We Christians love to read these Old Testament texts in the light of Christ. Christ crucified is the supreme example of a promise of God apparently failing; a life of virtue apparently unrewarded; a fidelity to God seeming to end in failure and defeat. But no. Here was God’s supreme blessing; God’s final answer; God’s bridging of the gulf between himself and us. Through Jesus, with Jesus, in Jesus, we now come to God unerringly, efficaciously, even easily. And in the human face of Jesus we see also the true face of God. Whoever has seen me, he said at the Last supper, has seen the Father (Jn 14:9).

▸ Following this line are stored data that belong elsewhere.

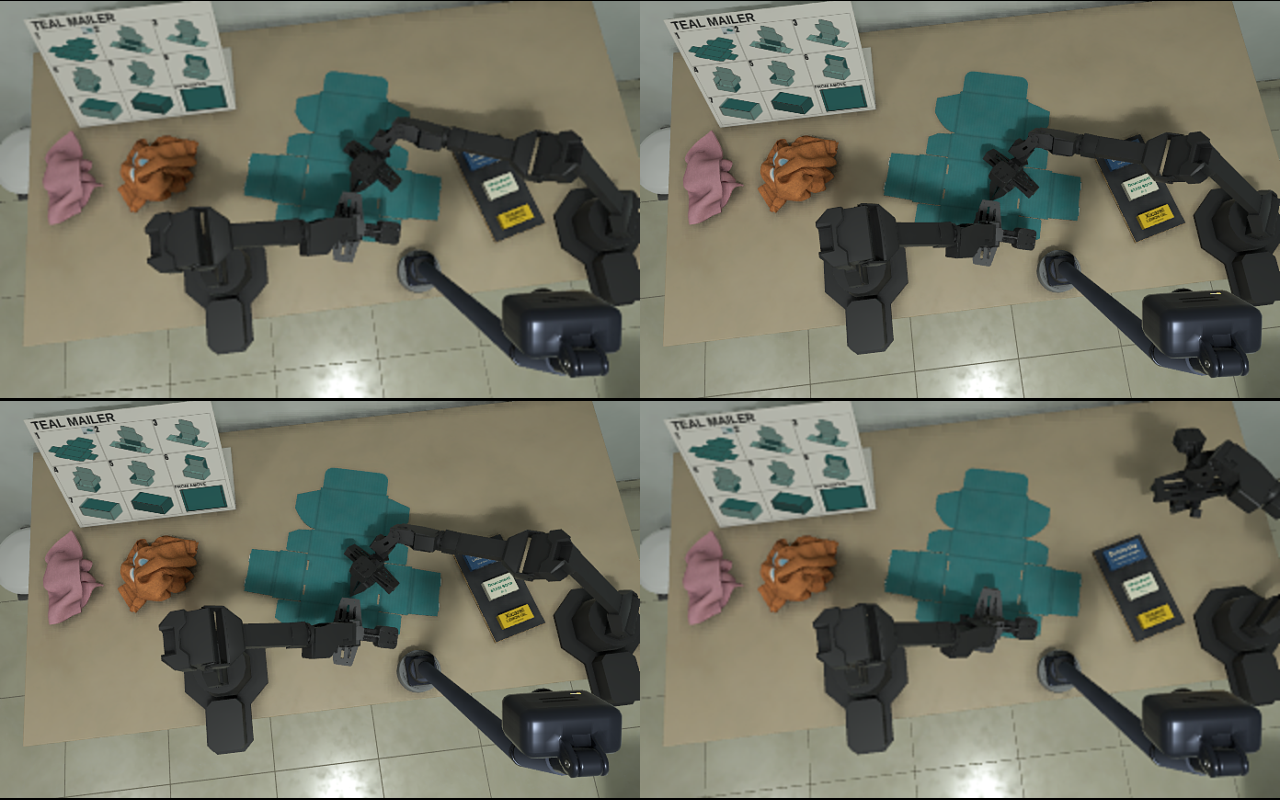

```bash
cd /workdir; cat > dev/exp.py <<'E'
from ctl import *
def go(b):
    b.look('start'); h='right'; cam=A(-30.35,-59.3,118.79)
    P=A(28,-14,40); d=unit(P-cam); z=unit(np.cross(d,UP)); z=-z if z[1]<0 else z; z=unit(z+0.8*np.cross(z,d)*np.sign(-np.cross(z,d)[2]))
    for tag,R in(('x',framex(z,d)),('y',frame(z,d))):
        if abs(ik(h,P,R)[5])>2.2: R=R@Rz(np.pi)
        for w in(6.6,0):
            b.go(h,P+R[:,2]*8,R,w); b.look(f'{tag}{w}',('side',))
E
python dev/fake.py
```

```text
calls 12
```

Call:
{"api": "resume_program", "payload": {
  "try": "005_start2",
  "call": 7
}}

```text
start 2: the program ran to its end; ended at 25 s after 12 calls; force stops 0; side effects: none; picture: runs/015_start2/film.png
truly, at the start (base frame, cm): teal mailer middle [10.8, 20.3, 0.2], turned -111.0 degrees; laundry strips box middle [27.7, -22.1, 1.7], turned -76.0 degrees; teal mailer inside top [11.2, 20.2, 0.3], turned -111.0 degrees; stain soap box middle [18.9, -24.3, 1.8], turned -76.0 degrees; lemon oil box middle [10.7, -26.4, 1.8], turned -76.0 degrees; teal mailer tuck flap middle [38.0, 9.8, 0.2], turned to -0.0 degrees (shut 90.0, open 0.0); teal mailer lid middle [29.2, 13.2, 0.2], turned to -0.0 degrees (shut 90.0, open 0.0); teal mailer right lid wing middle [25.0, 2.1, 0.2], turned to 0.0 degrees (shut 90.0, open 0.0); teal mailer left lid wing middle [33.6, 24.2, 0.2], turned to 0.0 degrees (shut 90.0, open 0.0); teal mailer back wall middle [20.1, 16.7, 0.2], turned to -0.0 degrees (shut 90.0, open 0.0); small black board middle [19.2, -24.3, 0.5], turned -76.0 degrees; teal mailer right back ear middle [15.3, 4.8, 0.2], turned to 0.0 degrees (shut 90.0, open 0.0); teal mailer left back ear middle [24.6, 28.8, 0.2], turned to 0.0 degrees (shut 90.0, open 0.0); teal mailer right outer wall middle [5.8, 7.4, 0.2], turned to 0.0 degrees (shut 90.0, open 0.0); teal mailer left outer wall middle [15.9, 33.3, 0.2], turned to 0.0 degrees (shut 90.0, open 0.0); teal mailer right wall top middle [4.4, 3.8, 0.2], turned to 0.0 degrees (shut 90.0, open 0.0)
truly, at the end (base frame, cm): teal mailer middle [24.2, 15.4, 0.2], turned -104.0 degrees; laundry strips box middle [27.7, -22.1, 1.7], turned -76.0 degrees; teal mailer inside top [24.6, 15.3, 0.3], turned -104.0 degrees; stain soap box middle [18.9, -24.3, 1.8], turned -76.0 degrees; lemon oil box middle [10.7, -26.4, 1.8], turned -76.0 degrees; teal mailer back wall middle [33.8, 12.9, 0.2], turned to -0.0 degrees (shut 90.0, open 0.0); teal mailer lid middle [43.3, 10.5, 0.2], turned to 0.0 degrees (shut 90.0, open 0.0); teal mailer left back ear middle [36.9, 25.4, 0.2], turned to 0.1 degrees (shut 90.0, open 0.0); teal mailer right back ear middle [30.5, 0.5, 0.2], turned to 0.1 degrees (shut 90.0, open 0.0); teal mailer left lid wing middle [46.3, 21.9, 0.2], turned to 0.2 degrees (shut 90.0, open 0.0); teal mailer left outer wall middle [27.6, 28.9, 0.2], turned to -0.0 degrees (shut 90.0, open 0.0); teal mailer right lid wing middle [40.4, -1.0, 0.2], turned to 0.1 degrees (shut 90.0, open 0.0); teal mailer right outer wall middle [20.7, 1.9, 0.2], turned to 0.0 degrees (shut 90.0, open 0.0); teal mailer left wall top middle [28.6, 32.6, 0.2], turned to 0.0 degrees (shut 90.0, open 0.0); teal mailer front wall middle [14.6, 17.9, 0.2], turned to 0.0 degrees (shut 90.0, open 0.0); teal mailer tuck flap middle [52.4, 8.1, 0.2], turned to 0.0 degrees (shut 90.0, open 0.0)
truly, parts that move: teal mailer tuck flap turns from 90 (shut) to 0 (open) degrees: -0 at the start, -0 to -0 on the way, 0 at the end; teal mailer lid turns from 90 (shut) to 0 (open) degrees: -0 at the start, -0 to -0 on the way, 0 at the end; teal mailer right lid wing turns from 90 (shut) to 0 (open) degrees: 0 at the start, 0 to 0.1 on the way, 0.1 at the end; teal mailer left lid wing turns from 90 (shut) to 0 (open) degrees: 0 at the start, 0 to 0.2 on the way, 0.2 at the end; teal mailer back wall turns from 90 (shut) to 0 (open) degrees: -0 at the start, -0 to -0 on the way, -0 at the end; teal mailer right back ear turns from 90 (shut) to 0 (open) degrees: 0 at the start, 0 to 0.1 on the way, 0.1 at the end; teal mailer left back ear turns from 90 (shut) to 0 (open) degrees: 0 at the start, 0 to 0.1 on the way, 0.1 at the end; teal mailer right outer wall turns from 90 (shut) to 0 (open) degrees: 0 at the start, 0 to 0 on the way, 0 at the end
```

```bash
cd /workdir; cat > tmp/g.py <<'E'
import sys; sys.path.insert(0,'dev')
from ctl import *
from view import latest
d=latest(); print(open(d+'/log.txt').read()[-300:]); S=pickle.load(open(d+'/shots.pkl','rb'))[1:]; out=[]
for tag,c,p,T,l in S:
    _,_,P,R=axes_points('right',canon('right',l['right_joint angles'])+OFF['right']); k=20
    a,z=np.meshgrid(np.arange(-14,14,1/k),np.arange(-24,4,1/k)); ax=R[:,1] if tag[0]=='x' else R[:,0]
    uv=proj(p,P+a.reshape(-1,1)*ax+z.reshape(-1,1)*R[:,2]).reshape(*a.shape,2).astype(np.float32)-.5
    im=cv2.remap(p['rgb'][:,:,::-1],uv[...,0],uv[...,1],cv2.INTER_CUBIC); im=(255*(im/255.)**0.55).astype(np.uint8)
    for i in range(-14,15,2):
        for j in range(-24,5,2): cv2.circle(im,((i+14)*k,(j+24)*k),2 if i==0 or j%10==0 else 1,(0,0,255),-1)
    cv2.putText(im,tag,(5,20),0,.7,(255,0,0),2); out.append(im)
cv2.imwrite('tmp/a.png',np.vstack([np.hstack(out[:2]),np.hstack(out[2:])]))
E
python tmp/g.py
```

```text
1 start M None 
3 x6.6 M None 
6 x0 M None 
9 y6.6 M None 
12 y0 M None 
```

Quaerite Dominum et confirmamini – seek the Lord, and be strengthened, we sang. To strengthen and encourage us along our way, we can be much helped by art – by painting and sculpture - maybe especially by the traditional art of the Icon. Also by poetry: witness especially the poetry of the Psalms. Also, maybe above all, by music. We who are privileged to inherit the tradition of Gregorian Chant believe this music has more than human inspiration. We seem to hear the Holy Spirit himself breathing through it, in worship with words and beyond words; in song that seems of itself to draw us to God: to lift our prayer up to God.
You can hear today’s Introit as the first piece on our “Tempus per annum” CD. The composer here has set his text in the second mode. This mode is structured around a narrow minor third interval: which would naturally lend itself to expressions of sorrow. But here the Chant conveys a prayer that is deeply interior, contemplative, peaceful. The steady alternation between the two structural notes gives an impression of calm stability. But against that, the light ornaments give an equally strong impression of forward movement, of progress, of steady direction towards a goal.
Looking out on our world, and on the Church, and even on our own situation here, we may well feel cause for despond. But we are reminded today, yet again, that our lives are set towards God. They are going somewhere; towards one who is with us even now, but who ever calls us to deeper union with himself. Now we seek him with joy, but also amid darkness and difficulties. Our ultimate goal, according to his promise, is perfect possession, in consummated joy. And now in this Holy Eucharist we not only seek God: we find him. For as we come to him, so he comes to us; and as we give ourselves to him, so he gives himself to us – always for our good, our consolation, our joy - in Jesus Christ our Lord.